The Basics of Experiential Marketing
Today’s customer is all about the experience. From the very first interactions with your company’s branding to the final sale, companies need to provide a branded customer experience that will leave a lasting impression. An experiential marketing campaign takes the idea of a customer experience one extra step, by providing an experience. Experiential events can tell you a lot about your customer base, especially regarding what kinds of things they might engage with. Below, we cover the basic elements that your experiential marketing campaign should have.
Align the experience with your brand values
When you’re creating an experiential marketing campaign, make sure that the experience you’re providing is also sending the right message about your brand. The last thing you need is a misunderstanding of where your company stands on social issues or any of your experience initiatives to cause anyone emotional harm. Align the experience with what your brand believes in and show who your company is. None of your customers should leave your event with a question or doubt in their mind as to who you are and what you do.
Attract the right customers
The biggest risk of experiential marketing is whether you are finding the right people to respond to what your brand is doing. You certainly wouldn’t want to push anyone away, but the people you are intending to reach must be the ones who are involved. This has nothing to do with selecting who should or shouldn’t experience your brand, but everything to do with providing value to the people who are looking for it.
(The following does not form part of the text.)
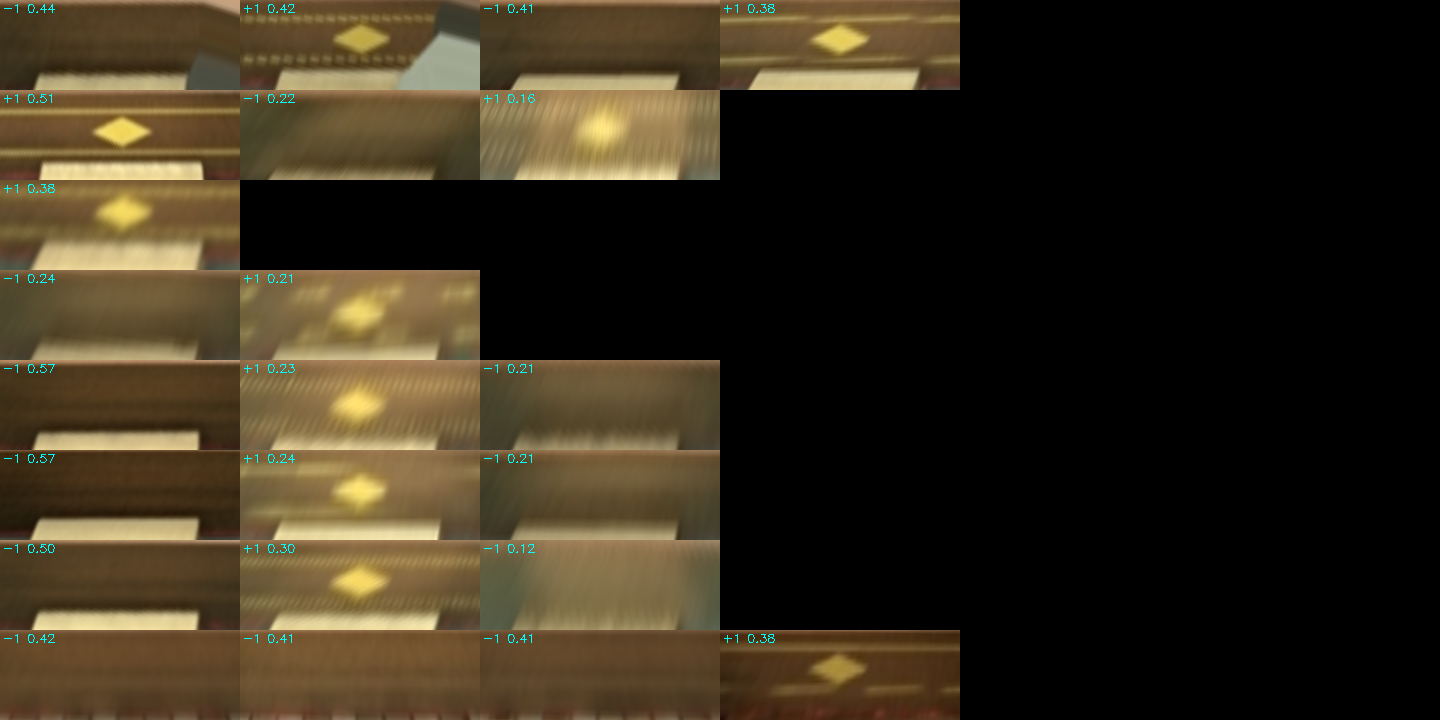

If you try to engage with someone who doesn’t want or need what you’re selling, it’s only going to leave a bad taste in their mouth in the future.
Make the experience exciting
Experiential marketing should be exciting! It’s never an easy thing to pull off, but it won’t do anyone any good if the experience your company provides is boring. Boredom is the experiential marketer’s biggest enemy, only because nothing loses a customer faster than boredom. This is where your marketing team gets to be creative! Take the time to dig into those creative ideas and make them fun and exciting for the customers.
Use customer insights
Experiences should be based on the insights you’ve gained from your customer-base, building off of what they’ve responded to in the past. Going into the event itself, marketers should be prepared to glean even more information about how the customer responds to different experiential initiatives, what they might be looking for in different pieces of the buyer’s journey, and how you can continue to foster an emotion-based relationship with your customers.